Okay, as I asked in the intro, did you know that Ruby has an operator called the flip-flop operator? I didn’t before this. It uses the same double-dot or triple-dot syntax as Range creation, but only works within the context of a conditional.

I could see the flip-flop operator being really useful for parsing semi-structured text or digging a range of events out of a server log, and enough people like it that it’s still in Ruby. But to me it seems pretty dangerous since it has the same syntax as Range creation.

RuboCop, a code “linting” tool for Ruby, does have a check for the flip-flop operator. I always use RuboCop on professional Ruby projects. It probably should be on mb-sound too, but if I’d added RuboCop to mb-sound, then I never would have found this Ruby bug, and you wouldn’t be reading this!

Many of RuboCop’s default rules are… suboptimal in my opinion, but I will most likely get around to adding it to all of my open source projects eventually.

Apr. 9, 2025

They merged the fix on the next day. This is an excellent turnaround time, and really added to my love of the Ruby language.

I’m sure they’ll never read this, but I have to say I genuinely appreciate the dedication and skill that the Ruby team members bring to the Ruby project. My brief interaction with them on my bug report was very pleasant and productive.

And now I can say I have my name in the commit history!

Ruby commit 0d6263bd

July 2025

While the memory corruption bug warranted a fast response, there was no need to rush the fix for line numbers on flip-flop operators. In the worst case scenario I can imagine, code coverage metrics might be slightly lower, or an error message might list line zero for one of the backtrace entries.

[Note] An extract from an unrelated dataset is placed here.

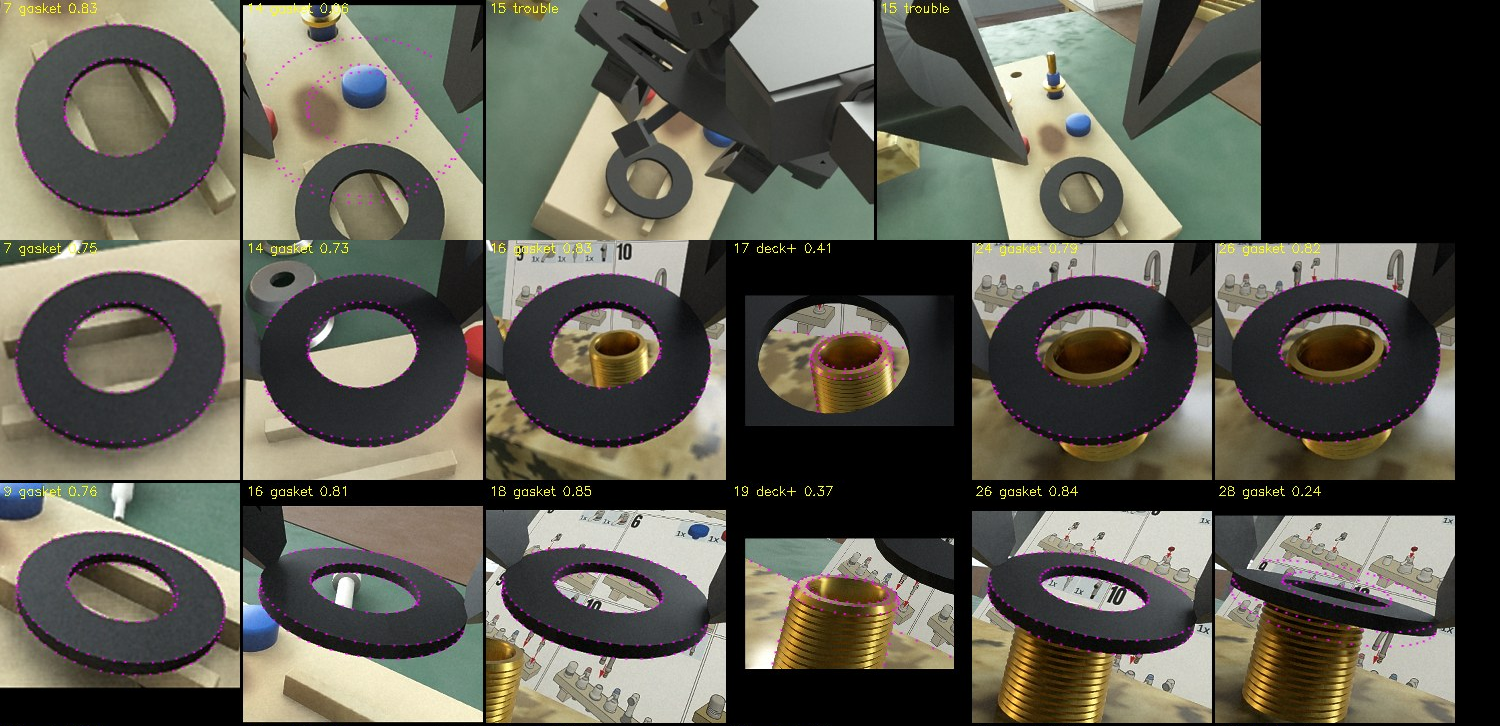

The fix for the PRISM compiler was committed on July 17 and backported to Ruby 3.4 on July 21.

Conclusion

So now you’ve seen how one simple typo in my Ruby code led to memory corruption through a series of small errors. The Ruby team handled the bug report exceptionally and all issues have been fixed and backported.

Some key takeaways:

• These bugs were only found because several small issues aligned, like in the Swiss cheese model.
  • Lack of error-path tests → missing parentheses → obscure flip-flop operator → compiler line number bug → memory corruption bug
• The open memory model used by C continues to bite us, but I still enjoy writing C, and tools like Valgrind go a long way toward mitigating the risks of pointer management.
• It’s really valuable to fix both the proximate cause and the root cause of an issue. You fix the proximate cause first just to get your project moving again, but if you don’t take the time to find and fix the root cause, it’s likely to surface again at the worst possible time.
• I should probably use RuboCop and/or other code quality tools on my open source projects like I do on my commercial projects. Rulesets can be customized to disable checks that get in the way more than they help. I could rant about how unhelpful linting rules affect software teams but maybe I’ll leave that for another post.
• When I run into a memory-related crash, I’ll probably start with Valgrind next time instead of using it last.
• It’s never the compiler’s fault. But sometimes, it is. So it’s worthwhile to have experience with the tools to debug your own code as well as your dependencies.

I hope this was an entertaining read! I’ve put almost as much time into writing this as I did into finding the Ruby bug in the first place.

Have a good one everyone, and keep having fun with Ruby!